@@new

Boris Zbarsky bzbarsky at MIT.EDU
Wed Jun 18 12:01:04 PDT 2014


On 6/18/14, 1:46 PM, Domenic Denicola wrote:
> Yes, although in this case no initialization checks are necessary, just brand checks.

Well.  That depends on the desired behavior.

For example, say you have a DOMPoint as in your example above that is 
supposed to return Numbers for x and y.

In your pseudocode, what happens if .x or .y is accessed after @@create 
but before the constructor runs?  That depends on what slot 
initialization, if any, allocateNativeObjectWithSlots performs.  If a 
spec author wanted to not depend on implementation details like that, 
they would need to define that @@create puts something in the slots 
separate from whatever work the constructor does.

Note that at this point we're already forcing spec authors to think 
about the exact @@create behavior to make things subclassable and that 
in particular, every single existing spec that has a constructor will 
need to be revisited and modified as needed.

Doing an initialization check instead of a brand check would avoid 
needing to define @@create behavior in that sort of detail, I think, but 
adds extra checks that need to be performed, in addition to the brand 
check, and extra state (initialized or not) to be stored.

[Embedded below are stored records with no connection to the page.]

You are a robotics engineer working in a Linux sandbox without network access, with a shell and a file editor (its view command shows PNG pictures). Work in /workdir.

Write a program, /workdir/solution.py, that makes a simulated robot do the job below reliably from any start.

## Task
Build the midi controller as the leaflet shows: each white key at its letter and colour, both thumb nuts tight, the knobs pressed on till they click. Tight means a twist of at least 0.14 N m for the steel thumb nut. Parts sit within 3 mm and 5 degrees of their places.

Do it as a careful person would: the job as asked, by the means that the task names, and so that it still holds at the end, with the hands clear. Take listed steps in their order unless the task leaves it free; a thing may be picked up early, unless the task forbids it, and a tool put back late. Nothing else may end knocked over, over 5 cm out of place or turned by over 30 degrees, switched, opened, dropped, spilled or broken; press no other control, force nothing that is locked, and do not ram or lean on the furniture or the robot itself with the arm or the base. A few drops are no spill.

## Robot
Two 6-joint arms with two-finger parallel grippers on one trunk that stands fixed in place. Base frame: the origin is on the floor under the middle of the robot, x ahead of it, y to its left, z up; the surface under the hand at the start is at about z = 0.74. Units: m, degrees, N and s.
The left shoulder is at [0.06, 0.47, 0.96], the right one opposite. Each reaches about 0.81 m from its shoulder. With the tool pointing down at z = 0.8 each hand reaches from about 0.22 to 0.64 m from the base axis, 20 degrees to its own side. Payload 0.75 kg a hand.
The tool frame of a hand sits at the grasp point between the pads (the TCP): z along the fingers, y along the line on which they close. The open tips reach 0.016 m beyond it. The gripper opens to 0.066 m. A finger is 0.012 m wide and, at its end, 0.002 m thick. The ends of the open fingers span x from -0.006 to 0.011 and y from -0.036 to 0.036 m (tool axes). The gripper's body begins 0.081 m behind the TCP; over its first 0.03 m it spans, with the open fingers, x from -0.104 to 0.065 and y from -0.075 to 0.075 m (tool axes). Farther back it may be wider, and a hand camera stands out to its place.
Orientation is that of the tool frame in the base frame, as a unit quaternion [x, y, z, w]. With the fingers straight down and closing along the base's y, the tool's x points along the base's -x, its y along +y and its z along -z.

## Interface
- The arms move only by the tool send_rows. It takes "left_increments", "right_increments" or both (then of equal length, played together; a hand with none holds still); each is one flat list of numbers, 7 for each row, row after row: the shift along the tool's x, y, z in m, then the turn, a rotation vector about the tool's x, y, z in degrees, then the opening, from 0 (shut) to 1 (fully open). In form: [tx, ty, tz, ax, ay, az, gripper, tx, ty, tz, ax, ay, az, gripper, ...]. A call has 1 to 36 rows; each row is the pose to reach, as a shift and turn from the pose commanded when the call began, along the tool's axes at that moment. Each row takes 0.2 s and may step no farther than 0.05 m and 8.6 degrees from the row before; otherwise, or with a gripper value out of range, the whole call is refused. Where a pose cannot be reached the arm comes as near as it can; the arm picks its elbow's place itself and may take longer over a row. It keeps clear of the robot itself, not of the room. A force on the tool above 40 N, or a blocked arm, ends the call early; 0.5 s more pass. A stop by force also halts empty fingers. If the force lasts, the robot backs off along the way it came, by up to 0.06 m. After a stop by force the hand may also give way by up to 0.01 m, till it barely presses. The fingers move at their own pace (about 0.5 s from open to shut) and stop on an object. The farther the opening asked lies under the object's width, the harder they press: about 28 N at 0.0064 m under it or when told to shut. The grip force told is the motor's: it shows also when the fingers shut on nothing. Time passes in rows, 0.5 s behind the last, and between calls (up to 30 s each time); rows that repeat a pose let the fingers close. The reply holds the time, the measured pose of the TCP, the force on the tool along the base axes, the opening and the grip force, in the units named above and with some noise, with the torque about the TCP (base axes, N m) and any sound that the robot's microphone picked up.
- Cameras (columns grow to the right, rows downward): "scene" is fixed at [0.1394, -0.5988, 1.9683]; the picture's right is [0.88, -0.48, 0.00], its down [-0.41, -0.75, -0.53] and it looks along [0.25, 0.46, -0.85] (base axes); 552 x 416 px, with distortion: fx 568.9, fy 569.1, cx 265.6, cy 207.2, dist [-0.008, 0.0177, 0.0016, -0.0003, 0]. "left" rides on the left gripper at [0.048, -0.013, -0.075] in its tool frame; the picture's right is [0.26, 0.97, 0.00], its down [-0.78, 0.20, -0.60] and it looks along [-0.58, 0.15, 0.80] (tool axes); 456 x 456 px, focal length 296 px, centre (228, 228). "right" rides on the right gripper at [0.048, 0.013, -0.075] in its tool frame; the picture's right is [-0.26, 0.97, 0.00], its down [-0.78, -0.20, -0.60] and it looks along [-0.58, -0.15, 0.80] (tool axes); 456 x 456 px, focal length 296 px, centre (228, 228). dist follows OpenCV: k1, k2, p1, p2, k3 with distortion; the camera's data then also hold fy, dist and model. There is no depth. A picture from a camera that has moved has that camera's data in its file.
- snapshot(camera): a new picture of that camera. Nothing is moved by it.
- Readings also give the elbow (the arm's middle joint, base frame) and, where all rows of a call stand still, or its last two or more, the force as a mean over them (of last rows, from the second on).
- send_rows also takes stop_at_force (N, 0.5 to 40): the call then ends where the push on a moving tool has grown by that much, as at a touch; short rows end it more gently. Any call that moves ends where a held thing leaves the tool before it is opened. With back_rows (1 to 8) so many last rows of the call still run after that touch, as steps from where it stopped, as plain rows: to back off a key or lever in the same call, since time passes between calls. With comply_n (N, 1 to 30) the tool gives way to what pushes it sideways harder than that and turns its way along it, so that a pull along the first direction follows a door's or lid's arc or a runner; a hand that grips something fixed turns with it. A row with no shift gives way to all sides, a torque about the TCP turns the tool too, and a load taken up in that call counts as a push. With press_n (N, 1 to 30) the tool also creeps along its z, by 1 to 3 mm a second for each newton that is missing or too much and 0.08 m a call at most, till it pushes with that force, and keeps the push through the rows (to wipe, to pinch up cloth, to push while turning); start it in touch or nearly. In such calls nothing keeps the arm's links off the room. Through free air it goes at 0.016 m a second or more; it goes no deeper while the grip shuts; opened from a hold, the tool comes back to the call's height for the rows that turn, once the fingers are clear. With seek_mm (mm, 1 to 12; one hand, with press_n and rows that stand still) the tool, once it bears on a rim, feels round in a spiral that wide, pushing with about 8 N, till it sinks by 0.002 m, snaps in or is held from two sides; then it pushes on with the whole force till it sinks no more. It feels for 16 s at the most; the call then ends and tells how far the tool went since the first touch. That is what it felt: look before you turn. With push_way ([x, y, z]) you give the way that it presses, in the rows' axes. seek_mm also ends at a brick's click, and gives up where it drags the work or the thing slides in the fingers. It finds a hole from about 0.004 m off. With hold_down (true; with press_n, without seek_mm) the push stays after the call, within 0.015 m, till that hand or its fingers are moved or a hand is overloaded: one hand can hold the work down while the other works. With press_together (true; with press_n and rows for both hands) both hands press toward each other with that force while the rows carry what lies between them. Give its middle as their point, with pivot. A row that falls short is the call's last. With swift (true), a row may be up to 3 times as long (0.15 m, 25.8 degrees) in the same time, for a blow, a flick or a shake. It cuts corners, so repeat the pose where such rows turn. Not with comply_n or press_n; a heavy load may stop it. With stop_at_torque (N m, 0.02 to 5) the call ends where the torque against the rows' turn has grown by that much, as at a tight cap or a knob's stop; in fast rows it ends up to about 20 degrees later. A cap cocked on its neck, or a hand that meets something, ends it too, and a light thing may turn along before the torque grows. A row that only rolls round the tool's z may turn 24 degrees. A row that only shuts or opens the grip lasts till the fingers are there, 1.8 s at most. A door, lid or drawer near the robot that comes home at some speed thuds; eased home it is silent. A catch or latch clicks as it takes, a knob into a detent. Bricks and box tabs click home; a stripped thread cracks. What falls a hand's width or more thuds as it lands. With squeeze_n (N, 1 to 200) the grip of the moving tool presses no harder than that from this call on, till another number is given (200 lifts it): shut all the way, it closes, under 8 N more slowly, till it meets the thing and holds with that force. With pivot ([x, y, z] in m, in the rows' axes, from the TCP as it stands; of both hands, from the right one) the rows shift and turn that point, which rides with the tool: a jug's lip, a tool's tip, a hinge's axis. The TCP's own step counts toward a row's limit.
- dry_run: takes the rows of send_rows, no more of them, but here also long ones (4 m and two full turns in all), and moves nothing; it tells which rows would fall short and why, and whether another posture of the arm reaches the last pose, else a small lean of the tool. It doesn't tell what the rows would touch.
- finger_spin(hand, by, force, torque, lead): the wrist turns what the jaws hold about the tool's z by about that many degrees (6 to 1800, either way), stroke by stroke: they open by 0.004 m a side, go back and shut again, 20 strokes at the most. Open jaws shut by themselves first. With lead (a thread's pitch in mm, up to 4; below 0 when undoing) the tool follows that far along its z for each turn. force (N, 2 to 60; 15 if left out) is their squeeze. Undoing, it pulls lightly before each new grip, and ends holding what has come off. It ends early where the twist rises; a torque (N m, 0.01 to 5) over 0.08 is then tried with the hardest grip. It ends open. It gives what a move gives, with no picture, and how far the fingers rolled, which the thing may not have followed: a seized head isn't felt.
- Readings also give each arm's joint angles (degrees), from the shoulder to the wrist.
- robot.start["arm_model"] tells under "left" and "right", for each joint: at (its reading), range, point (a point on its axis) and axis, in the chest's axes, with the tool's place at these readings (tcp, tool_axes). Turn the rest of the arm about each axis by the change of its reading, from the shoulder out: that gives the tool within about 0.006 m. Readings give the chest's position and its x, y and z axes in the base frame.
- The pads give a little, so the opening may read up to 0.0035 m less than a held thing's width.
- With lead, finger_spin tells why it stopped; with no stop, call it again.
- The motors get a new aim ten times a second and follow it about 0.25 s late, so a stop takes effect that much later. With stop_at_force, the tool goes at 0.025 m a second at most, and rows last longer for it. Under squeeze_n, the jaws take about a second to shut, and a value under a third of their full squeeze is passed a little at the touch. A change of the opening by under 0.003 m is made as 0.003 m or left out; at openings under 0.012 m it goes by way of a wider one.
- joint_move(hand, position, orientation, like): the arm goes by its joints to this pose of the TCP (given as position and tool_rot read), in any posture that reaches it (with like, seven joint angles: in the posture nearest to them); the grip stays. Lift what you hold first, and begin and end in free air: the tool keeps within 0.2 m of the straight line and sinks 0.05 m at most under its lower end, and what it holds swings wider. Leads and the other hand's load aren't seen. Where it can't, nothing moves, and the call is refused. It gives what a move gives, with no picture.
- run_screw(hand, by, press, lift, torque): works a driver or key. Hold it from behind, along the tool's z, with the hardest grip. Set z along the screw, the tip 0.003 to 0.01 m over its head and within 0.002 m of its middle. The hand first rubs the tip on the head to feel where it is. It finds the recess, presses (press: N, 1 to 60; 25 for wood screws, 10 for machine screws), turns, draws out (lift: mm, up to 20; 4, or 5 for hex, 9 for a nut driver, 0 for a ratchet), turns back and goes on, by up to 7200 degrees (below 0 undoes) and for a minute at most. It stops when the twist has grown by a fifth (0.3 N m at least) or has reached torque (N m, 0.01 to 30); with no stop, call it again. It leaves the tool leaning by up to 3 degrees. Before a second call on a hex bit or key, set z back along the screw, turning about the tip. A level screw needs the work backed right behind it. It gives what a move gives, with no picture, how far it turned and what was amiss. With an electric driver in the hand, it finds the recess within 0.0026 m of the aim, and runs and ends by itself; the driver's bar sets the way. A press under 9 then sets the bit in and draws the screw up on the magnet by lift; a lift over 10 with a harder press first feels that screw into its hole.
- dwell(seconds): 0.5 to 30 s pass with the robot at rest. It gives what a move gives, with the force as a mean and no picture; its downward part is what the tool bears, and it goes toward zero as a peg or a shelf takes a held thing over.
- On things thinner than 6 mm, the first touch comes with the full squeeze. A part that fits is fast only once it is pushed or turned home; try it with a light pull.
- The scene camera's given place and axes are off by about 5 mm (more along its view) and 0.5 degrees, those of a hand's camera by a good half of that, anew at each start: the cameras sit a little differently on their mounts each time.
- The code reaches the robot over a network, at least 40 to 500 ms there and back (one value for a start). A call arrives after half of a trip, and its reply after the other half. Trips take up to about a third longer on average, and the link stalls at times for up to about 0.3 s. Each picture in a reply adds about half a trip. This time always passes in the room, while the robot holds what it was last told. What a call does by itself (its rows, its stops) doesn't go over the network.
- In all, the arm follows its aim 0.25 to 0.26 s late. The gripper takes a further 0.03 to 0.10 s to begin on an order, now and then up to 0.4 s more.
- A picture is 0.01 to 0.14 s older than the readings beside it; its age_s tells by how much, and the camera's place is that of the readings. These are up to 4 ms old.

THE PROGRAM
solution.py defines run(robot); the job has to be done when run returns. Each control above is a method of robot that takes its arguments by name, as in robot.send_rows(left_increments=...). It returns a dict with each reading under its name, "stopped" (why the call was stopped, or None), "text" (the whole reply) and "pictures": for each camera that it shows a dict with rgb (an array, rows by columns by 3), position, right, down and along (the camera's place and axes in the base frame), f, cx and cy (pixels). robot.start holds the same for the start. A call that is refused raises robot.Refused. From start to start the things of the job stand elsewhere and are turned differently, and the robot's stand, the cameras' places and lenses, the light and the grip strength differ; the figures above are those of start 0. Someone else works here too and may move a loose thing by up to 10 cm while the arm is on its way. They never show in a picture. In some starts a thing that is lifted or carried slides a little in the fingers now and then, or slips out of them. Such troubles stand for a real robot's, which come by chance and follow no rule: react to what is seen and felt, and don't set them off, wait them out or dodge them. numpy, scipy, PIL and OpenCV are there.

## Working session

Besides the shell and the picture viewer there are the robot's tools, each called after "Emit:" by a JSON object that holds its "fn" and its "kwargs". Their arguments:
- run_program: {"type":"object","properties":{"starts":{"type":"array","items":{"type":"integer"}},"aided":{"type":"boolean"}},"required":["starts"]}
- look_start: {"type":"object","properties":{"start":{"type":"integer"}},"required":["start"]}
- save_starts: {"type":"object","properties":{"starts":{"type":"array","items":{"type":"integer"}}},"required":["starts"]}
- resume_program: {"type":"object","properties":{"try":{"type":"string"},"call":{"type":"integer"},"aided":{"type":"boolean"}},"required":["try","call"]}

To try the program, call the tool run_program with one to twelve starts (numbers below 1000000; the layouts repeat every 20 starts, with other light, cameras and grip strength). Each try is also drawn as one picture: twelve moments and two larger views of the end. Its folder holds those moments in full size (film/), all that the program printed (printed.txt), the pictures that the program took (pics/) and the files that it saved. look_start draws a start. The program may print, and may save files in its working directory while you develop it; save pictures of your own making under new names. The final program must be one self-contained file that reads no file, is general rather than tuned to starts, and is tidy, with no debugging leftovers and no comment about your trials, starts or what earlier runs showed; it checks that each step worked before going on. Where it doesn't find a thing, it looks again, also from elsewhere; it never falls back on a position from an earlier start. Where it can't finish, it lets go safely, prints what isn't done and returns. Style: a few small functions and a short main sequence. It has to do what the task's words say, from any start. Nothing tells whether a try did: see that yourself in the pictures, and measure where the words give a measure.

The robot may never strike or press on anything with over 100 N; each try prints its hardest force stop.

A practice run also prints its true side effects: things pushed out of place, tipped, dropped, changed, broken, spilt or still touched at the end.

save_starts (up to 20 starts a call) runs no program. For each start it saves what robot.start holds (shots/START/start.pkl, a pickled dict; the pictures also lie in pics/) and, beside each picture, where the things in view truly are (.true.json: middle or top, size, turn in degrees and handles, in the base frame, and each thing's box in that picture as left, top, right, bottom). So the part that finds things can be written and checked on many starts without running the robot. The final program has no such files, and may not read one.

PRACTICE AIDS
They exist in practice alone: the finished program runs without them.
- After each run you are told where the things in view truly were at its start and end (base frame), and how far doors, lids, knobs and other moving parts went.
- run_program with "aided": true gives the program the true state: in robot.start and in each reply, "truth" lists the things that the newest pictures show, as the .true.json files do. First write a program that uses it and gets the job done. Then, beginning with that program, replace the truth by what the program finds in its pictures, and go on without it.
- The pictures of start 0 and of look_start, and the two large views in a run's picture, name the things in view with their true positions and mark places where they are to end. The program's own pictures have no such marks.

> Given how few DOM objects have reasonable constructors to begin with

I'm not sure how you're defining "reasonable", but a quick look at 
Gecko's IDL shows 136 IDL files that have at least constructor in them 
that takes some arguments and does not simply take a single optional 
argument (a dictionary, say).  For comparison, we have 586 IDL files 
total...

Some of these are not standards yet, and a few I think have a 
no-argument constructor in addition to the one with arguments, and a 
bunch are event constructors that would all presumably be defined in a 
similar way in the spec, but I think you're significantly 
underestimating the number of things that have constructors that 
actually do something with their arguments.